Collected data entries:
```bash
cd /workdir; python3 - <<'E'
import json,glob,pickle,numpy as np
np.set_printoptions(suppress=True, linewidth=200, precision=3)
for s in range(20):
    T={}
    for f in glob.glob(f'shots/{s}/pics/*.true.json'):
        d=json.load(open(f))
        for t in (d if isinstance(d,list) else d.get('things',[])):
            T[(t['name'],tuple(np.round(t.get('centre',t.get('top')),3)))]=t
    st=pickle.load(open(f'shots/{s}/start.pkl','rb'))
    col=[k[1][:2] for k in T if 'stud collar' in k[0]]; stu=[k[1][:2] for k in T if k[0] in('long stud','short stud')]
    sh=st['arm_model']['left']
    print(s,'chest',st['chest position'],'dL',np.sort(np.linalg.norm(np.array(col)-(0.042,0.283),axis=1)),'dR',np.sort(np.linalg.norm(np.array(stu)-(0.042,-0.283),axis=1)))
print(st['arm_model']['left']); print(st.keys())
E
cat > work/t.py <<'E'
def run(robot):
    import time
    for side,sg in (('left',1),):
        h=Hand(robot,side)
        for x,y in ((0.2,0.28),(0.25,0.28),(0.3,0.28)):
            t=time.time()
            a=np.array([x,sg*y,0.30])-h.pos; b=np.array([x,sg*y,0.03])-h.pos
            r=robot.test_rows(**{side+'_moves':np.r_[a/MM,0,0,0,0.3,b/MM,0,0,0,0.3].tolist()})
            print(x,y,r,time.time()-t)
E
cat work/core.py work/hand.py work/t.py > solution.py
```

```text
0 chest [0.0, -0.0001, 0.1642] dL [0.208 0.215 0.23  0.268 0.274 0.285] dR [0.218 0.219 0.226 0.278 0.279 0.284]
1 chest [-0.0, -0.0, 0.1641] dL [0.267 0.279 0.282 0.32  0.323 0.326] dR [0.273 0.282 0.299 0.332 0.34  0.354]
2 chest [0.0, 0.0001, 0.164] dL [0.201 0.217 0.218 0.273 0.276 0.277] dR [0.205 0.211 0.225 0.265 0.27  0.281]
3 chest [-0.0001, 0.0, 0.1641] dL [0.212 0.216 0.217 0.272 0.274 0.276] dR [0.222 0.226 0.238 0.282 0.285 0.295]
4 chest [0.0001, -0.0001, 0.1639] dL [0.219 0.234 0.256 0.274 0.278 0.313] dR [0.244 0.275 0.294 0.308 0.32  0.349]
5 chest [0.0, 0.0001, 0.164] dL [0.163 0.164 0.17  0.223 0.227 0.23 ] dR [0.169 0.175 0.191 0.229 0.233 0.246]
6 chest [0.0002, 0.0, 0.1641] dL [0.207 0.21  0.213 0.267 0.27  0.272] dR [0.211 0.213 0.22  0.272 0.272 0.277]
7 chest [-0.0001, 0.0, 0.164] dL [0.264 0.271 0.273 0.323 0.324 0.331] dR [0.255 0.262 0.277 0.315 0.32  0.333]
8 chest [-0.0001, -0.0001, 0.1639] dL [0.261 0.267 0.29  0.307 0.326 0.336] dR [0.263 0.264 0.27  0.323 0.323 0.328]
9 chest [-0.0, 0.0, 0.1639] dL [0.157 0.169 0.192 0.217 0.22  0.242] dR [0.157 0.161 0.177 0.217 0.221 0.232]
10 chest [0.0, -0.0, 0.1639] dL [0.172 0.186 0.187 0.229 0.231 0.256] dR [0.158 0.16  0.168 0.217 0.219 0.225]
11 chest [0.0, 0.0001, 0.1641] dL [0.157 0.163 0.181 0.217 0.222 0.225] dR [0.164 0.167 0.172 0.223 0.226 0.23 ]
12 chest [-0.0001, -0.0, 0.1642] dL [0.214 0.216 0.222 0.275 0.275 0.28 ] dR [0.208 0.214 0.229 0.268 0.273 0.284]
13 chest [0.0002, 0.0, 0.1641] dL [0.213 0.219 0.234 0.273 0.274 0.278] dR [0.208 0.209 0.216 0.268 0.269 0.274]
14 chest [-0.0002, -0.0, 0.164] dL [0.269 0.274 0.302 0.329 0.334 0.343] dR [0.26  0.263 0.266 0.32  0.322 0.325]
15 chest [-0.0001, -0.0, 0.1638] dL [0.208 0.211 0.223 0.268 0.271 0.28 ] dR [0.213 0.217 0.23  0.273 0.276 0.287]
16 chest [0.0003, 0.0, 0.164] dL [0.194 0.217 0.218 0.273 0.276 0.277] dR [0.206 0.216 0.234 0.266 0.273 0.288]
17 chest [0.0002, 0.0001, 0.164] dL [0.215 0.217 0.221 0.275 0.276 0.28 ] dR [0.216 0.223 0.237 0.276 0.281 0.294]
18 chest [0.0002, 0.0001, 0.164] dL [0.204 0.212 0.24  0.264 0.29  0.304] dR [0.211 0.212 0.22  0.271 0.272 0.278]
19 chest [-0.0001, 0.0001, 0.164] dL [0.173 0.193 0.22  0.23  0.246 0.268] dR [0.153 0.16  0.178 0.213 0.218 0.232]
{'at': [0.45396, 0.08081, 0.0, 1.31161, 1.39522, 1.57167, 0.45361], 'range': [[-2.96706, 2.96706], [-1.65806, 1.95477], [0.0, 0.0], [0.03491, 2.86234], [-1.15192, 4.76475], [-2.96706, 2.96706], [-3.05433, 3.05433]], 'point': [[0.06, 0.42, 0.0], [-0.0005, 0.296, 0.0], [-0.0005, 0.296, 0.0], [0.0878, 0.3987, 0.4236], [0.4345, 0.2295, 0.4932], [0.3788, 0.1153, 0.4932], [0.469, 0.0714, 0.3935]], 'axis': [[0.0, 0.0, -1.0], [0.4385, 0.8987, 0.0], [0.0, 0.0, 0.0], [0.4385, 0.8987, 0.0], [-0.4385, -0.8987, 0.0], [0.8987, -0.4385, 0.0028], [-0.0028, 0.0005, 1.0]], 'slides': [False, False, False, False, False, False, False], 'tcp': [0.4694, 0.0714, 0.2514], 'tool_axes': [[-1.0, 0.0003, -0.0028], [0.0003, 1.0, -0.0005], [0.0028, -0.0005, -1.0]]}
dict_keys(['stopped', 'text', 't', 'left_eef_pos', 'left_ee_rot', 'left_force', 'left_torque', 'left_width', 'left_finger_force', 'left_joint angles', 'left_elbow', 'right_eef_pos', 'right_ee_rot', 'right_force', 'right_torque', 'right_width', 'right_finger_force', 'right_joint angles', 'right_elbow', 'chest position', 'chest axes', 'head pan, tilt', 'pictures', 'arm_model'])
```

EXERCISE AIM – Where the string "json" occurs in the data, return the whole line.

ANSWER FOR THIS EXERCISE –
import json,glob,pickle,numpy as np
    for f in glob.glob(f'shots/{s}/pics/*.true.json'):
        d=json.load(open(f))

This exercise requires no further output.